Definition
A designated block of airspace, primarily over the North Atlantic, in which aircraft must meet specific navigation accuracy standards in order to operate. These standards limit how far an aircraft's actual position may deviate from its cleared track, allowing aircraft to be safely separated by reduced lateral distances even without radar coverage.
Plain English
An area of airspace where every aircraft must prove its navigation system is accurate enough to stay very close to its assigned route.
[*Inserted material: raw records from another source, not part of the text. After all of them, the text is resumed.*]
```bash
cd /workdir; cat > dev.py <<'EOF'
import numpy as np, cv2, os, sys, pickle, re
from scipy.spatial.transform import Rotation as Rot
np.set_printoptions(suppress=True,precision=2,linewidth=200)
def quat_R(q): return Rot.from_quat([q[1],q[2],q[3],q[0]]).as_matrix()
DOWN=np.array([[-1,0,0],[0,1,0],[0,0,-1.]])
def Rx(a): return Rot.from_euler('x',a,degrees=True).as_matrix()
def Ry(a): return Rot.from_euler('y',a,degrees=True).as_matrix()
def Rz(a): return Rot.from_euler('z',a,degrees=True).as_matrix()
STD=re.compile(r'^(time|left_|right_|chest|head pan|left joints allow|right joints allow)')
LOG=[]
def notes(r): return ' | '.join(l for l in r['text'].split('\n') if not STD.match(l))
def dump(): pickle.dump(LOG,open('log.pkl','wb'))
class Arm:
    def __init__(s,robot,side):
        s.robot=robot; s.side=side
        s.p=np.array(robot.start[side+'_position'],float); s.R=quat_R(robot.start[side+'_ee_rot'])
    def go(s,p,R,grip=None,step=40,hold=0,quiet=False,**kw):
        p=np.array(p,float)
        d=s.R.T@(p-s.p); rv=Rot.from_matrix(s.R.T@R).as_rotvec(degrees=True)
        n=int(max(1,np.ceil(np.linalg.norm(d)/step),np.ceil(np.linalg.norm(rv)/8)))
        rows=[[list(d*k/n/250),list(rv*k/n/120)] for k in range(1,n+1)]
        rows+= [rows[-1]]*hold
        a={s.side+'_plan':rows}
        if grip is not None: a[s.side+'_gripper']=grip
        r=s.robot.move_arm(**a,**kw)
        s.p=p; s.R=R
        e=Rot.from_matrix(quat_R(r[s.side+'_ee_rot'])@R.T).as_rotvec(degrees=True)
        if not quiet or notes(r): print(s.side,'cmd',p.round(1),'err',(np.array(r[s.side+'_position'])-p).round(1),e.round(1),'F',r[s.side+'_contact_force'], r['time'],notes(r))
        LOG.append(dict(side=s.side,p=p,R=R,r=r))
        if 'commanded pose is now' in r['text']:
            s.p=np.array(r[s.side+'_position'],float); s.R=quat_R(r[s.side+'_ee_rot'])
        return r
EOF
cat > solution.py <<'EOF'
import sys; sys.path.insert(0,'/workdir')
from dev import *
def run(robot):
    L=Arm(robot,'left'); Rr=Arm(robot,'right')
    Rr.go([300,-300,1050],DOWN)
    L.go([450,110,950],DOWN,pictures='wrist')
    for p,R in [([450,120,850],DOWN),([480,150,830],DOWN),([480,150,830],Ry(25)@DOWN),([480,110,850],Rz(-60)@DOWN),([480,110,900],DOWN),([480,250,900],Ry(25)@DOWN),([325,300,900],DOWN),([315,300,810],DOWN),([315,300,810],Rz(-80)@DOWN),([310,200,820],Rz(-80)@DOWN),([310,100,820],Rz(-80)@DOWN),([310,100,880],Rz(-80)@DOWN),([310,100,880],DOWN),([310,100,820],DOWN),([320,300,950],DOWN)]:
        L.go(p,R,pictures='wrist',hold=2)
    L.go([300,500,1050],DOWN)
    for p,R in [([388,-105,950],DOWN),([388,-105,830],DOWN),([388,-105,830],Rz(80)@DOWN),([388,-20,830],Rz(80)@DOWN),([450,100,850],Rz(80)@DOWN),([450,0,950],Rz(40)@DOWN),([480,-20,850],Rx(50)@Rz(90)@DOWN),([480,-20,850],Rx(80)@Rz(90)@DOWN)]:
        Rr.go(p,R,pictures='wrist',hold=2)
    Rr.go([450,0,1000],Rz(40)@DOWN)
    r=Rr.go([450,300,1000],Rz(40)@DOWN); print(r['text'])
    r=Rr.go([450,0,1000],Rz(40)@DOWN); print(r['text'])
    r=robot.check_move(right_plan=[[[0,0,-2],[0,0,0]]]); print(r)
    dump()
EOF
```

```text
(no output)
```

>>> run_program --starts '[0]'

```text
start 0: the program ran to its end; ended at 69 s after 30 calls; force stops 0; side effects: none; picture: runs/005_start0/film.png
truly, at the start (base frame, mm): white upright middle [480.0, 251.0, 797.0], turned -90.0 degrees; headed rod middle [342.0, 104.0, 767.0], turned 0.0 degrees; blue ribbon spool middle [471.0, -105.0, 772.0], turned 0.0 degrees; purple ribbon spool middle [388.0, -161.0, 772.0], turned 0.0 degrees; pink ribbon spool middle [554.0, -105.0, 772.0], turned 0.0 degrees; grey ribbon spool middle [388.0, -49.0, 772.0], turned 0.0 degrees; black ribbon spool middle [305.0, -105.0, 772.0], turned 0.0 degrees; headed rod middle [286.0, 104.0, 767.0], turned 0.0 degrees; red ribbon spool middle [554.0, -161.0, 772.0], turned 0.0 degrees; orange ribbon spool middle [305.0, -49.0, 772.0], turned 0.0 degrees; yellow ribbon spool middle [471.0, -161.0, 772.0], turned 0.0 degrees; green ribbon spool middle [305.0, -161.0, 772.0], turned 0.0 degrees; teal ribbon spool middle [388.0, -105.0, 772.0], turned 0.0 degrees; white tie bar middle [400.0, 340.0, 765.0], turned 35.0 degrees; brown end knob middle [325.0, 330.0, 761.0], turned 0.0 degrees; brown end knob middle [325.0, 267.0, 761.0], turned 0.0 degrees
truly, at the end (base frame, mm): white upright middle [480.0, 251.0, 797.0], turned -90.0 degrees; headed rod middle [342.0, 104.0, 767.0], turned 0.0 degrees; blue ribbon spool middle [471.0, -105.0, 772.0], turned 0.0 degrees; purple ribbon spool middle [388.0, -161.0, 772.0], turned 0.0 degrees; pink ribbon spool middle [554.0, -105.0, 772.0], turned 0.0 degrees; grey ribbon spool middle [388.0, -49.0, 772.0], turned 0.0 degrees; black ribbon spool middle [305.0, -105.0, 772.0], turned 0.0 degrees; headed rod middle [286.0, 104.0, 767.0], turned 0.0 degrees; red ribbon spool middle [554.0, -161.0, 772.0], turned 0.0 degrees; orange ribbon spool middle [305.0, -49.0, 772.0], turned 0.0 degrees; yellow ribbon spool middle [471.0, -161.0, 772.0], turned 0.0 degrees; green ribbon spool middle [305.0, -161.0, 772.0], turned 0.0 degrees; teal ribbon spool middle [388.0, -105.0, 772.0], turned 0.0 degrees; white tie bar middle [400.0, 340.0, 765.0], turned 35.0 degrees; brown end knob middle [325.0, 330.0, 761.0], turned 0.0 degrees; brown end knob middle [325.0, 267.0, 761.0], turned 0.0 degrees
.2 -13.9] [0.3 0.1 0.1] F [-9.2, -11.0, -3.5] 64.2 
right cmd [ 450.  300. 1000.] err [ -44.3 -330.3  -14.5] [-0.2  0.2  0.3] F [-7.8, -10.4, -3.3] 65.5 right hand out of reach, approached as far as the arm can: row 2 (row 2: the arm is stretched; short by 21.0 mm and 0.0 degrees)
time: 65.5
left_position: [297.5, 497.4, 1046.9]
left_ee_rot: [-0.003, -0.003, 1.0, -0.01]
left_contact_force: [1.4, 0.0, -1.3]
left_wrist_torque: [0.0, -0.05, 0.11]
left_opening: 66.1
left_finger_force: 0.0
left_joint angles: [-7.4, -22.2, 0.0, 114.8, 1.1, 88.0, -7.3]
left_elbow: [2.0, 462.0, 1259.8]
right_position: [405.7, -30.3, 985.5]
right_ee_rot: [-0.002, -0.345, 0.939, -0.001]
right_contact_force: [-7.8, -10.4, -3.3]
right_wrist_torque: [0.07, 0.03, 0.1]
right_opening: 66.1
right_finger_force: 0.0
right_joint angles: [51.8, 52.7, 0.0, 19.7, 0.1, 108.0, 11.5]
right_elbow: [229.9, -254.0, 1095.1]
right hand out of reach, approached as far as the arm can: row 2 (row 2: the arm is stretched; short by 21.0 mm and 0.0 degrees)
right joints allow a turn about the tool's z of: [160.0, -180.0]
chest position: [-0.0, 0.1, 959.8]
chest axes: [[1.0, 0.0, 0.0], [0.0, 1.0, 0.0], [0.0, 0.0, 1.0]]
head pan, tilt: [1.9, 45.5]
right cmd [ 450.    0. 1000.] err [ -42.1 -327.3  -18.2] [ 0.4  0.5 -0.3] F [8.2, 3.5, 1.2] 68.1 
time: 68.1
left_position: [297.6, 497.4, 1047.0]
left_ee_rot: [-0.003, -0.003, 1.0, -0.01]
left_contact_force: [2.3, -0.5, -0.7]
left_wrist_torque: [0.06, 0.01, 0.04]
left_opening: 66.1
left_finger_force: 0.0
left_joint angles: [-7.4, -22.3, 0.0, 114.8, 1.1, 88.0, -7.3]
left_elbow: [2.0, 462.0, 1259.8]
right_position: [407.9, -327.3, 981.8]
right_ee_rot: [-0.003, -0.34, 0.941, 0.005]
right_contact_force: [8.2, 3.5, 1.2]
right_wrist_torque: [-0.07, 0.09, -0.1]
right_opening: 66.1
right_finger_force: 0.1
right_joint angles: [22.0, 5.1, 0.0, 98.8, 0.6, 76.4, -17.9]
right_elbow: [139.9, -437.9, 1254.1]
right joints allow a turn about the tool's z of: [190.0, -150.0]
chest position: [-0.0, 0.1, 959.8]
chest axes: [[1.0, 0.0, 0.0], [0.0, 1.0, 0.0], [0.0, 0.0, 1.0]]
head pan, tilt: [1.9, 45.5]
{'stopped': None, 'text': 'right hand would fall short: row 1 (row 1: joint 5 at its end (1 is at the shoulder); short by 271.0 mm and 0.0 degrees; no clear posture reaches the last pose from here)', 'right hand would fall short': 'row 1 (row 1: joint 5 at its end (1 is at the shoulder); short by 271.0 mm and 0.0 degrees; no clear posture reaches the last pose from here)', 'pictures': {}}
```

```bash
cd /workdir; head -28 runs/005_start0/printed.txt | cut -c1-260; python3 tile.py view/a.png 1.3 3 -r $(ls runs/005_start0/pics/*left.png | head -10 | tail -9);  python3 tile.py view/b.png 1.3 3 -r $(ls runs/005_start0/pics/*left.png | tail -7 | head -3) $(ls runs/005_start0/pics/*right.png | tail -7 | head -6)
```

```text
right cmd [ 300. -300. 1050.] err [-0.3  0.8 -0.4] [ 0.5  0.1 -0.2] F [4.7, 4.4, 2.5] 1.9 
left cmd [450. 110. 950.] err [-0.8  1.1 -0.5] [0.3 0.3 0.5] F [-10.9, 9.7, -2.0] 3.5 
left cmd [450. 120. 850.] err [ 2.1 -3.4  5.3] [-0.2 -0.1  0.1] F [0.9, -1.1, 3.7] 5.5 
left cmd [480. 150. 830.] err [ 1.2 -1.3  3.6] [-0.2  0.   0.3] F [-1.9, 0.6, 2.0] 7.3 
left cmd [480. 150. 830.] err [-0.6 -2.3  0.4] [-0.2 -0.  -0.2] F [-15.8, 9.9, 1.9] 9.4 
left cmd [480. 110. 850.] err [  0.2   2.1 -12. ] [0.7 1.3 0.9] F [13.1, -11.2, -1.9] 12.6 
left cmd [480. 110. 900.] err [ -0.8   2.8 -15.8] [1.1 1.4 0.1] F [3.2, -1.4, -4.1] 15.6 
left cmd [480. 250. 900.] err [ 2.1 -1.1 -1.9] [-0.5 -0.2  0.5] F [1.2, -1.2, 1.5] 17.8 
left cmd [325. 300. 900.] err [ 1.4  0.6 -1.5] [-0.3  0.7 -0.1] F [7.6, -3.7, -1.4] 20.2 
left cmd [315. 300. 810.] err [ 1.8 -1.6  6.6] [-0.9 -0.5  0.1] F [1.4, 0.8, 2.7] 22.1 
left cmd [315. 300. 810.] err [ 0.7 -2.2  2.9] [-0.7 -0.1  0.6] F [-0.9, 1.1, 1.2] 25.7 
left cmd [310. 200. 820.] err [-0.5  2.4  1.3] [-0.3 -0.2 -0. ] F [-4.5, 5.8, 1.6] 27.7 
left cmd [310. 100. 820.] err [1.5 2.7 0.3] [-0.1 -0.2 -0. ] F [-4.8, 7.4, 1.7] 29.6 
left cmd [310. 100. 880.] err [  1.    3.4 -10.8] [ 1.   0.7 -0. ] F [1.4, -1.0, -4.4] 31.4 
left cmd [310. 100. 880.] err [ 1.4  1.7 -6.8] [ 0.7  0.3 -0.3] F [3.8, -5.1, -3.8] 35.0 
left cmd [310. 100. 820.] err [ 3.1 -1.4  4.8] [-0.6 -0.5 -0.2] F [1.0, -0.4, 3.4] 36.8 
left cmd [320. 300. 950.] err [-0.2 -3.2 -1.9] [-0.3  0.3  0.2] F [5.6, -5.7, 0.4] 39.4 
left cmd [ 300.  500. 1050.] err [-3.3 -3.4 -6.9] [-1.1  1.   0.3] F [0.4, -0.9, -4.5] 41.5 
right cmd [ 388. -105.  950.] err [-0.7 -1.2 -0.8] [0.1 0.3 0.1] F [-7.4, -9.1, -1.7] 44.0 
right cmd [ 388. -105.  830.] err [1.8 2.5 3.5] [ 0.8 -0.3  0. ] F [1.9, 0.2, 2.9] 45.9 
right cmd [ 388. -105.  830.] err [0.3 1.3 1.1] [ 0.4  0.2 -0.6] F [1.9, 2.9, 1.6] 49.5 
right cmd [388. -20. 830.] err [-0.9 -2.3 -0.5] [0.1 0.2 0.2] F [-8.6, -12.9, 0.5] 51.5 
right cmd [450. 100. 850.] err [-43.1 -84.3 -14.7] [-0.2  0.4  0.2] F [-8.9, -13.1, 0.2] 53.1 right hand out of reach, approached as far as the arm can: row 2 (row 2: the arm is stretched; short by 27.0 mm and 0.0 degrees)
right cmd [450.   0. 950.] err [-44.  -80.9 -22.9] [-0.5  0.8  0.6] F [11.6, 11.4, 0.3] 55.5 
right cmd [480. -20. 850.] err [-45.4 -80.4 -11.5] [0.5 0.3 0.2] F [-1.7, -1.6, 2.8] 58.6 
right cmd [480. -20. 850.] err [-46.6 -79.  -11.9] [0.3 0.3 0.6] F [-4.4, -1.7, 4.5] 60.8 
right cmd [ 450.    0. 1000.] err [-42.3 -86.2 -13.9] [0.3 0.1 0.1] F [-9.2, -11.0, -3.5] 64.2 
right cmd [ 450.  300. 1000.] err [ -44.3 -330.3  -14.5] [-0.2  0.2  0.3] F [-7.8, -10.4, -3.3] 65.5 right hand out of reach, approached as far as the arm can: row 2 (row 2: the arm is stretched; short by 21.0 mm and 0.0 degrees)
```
Because everyone is held to the same tight accuracy, planes can fly closer together safely, even when controllers can't see them on radar.
Context Anchor
Seen in international and oceanic flight planning, older North Atlantic procedures, and acronym lists when discussing airspace that requires special navigation capability.
Derivation
The name describes the concept directly: it is airspace defined by a minimum (lowest acceptable) standard of navigation performance. The phrase comes from the ICAO practice of setting performance-based rules instead of equipment-based rules — aircraft are judged by how accurately they navigate, not by what specific gear they carry.
Why Pilots Care
Entry requires specific aircraft certification and equipment; failure forces longer, less efficient routes.
Intuition Check
Do not read “minimum” as “barely good enough” in a casual sense. Here it means a required standard the aircraft must meet before operating in that airspace.
Example Sentence 1
Before dispatching across the North Atlantic, the crew confirmed the aircraft held current MNPSA approval.
Example Sentence 2
Before entering MNPSA the crew confirmed the navigation systems met the required specifications.